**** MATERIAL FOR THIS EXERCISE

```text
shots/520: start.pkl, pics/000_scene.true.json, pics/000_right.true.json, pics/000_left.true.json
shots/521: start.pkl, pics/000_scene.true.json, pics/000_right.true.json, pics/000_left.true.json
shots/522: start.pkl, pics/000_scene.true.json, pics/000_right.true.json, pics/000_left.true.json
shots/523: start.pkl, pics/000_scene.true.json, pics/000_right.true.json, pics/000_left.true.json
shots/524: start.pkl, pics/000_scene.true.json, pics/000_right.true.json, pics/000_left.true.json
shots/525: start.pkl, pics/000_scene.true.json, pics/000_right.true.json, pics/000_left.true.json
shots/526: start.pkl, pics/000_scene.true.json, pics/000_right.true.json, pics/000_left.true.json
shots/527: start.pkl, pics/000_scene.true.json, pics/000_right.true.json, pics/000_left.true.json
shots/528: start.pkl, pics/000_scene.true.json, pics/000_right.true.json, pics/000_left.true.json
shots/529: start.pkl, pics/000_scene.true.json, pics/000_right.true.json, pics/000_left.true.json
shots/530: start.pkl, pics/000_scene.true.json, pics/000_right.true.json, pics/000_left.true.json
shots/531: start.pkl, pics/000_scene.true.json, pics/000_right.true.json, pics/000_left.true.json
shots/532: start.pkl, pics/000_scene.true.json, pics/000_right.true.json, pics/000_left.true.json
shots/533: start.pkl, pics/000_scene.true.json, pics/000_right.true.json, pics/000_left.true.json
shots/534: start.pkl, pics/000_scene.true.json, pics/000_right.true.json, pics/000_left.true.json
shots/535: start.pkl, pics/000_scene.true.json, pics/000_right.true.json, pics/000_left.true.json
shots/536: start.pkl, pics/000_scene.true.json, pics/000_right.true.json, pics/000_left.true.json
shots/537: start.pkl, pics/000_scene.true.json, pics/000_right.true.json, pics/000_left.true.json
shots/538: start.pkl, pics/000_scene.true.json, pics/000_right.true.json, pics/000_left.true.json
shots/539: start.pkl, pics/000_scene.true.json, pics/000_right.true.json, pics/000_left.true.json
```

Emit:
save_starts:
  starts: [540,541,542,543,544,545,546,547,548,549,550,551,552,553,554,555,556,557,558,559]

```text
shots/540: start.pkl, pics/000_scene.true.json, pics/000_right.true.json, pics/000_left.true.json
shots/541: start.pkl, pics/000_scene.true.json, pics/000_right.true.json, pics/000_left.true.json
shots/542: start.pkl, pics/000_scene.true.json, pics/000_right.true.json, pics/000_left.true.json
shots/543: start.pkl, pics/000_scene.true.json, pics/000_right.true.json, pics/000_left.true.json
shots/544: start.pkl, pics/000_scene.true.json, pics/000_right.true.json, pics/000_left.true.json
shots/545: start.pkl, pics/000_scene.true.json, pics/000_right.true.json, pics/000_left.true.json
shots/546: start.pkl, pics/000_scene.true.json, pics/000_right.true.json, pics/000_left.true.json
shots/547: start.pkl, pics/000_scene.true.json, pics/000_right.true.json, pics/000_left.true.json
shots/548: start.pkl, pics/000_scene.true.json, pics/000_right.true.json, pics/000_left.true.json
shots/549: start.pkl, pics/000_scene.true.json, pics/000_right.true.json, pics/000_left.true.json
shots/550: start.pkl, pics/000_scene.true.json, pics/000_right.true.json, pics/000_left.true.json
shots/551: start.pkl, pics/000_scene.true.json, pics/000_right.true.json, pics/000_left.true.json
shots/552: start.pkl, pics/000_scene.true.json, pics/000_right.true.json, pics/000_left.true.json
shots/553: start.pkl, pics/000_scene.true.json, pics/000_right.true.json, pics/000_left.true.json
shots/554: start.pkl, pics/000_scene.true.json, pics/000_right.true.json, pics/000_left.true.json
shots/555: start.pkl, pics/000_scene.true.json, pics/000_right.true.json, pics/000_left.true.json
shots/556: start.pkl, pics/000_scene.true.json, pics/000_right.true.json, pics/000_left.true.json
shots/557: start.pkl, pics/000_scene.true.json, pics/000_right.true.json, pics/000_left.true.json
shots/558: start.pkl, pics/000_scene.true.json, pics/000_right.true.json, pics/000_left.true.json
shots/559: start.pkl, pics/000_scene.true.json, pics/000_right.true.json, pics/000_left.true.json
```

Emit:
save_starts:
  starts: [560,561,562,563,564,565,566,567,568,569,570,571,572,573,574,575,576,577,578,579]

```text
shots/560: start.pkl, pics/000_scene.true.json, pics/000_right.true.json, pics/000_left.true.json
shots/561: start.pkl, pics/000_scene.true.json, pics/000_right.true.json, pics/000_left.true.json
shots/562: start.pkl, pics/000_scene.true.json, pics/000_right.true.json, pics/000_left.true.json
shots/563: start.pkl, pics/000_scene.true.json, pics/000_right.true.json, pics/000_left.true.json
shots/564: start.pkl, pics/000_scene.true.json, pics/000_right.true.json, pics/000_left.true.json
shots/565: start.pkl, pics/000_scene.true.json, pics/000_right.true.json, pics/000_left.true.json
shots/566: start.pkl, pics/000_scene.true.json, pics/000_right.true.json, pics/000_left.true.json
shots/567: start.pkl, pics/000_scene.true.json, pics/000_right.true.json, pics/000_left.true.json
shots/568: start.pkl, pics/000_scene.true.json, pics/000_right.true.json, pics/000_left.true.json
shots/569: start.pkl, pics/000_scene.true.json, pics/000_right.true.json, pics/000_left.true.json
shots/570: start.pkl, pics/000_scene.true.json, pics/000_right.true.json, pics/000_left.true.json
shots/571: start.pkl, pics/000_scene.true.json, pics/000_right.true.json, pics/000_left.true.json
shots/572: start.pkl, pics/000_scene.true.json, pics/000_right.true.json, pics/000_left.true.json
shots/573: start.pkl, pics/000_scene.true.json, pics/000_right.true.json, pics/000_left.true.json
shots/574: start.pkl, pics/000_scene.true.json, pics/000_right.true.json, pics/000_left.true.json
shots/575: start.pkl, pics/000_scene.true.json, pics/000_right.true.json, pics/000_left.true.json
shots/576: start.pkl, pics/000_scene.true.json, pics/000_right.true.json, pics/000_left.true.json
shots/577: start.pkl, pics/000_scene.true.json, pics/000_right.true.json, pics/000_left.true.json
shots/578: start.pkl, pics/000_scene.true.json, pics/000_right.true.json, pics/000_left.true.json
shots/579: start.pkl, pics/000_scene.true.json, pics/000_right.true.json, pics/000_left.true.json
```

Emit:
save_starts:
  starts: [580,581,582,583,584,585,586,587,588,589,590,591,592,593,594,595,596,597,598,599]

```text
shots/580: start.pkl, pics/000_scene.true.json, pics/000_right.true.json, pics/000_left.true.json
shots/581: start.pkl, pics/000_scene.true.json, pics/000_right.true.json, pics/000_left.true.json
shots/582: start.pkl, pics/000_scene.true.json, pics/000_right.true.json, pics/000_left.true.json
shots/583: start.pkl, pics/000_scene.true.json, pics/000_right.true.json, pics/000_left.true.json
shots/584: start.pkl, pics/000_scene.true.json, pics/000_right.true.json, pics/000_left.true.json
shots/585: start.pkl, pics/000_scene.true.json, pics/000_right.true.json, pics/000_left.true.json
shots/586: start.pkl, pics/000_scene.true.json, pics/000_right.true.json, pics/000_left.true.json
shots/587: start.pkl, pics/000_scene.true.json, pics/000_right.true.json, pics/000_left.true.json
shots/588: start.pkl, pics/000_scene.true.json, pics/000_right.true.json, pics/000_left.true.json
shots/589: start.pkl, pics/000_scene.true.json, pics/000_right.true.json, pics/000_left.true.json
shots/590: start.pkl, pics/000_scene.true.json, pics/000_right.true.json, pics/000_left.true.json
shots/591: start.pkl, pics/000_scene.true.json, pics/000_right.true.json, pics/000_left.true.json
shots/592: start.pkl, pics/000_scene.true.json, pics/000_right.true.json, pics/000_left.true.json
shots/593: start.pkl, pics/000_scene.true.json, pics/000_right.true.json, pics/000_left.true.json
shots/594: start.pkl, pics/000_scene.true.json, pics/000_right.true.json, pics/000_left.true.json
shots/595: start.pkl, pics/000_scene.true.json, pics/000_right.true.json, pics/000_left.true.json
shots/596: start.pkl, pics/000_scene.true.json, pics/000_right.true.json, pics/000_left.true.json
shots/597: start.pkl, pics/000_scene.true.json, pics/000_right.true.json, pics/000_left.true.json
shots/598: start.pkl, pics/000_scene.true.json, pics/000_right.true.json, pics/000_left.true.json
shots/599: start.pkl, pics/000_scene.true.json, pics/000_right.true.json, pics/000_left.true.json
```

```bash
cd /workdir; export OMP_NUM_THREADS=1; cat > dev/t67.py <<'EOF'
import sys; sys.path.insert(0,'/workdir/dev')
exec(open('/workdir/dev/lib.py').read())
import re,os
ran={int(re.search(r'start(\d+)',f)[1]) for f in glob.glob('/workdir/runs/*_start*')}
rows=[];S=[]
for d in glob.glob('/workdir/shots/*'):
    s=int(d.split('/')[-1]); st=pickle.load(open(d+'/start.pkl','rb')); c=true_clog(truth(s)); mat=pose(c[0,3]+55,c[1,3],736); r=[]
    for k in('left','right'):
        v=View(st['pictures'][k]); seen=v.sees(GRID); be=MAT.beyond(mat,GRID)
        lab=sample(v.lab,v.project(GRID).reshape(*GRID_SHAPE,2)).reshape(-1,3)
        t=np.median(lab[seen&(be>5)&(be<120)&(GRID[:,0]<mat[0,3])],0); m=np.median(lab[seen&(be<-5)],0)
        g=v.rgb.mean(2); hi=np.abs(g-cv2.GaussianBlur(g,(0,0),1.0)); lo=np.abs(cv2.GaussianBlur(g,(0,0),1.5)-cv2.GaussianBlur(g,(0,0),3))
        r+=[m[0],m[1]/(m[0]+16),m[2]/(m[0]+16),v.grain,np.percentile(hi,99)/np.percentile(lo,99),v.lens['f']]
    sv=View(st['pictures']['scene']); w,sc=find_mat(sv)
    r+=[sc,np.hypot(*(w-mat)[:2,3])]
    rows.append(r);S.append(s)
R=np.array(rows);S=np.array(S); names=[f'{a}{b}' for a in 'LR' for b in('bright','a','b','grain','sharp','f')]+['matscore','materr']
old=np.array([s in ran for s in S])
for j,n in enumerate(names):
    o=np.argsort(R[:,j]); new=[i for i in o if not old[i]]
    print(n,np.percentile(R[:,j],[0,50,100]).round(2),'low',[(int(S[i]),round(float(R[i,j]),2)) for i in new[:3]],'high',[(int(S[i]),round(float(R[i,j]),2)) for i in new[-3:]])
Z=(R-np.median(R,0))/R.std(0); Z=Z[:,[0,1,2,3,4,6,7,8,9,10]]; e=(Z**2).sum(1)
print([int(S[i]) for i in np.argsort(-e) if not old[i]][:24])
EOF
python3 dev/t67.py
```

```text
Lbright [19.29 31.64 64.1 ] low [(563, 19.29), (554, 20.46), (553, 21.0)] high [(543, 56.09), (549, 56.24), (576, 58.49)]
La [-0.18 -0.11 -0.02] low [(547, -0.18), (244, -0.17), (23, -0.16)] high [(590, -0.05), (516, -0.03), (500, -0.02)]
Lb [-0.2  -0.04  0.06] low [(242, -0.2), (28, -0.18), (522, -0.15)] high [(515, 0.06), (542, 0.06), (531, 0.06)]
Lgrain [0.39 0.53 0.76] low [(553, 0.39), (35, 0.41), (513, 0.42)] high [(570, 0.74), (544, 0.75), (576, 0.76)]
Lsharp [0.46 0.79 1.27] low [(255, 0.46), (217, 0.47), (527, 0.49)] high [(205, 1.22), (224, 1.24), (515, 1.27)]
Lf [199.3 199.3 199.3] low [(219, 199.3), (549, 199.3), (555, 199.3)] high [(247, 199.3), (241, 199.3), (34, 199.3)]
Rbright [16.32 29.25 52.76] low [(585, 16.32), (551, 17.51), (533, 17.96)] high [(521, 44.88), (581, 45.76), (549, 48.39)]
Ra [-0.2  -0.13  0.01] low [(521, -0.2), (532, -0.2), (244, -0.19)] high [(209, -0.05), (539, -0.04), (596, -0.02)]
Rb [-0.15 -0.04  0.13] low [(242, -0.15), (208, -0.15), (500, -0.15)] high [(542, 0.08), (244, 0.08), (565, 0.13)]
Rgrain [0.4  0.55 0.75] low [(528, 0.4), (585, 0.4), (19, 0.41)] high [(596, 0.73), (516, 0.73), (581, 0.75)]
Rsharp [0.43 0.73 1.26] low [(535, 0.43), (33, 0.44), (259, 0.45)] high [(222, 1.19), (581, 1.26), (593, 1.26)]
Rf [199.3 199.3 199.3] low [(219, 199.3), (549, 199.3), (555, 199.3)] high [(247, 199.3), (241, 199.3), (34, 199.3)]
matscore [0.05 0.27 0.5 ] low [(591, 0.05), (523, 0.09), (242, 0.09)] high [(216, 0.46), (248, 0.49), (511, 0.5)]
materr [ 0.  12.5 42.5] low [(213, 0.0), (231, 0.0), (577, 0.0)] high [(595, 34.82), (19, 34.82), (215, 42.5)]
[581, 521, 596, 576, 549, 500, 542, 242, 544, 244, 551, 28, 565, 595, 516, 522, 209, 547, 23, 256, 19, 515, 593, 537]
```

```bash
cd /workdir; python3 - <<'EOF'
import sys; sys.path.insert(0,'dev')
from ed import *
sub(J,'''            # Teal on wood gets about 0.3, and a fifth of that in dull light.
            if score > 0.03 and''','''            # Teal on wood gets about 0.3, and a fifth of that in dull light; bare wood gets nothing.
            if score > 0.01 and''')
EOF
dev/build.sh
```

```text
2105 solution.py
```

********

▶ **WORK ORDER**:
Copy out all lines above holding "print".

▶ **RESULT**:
    print(n,np.percentile(R[:,j],[0,50,100]).round(2),'low',[(int(S[i]),round(float(R[i,j]),2)) for i in new[:3]],'high',[(int(S[i]),round(float(R[i,j]),2)) for i in new[-3:]])
print([int(S[i]) for i in np.argsort(-e) if not old[i]][:24])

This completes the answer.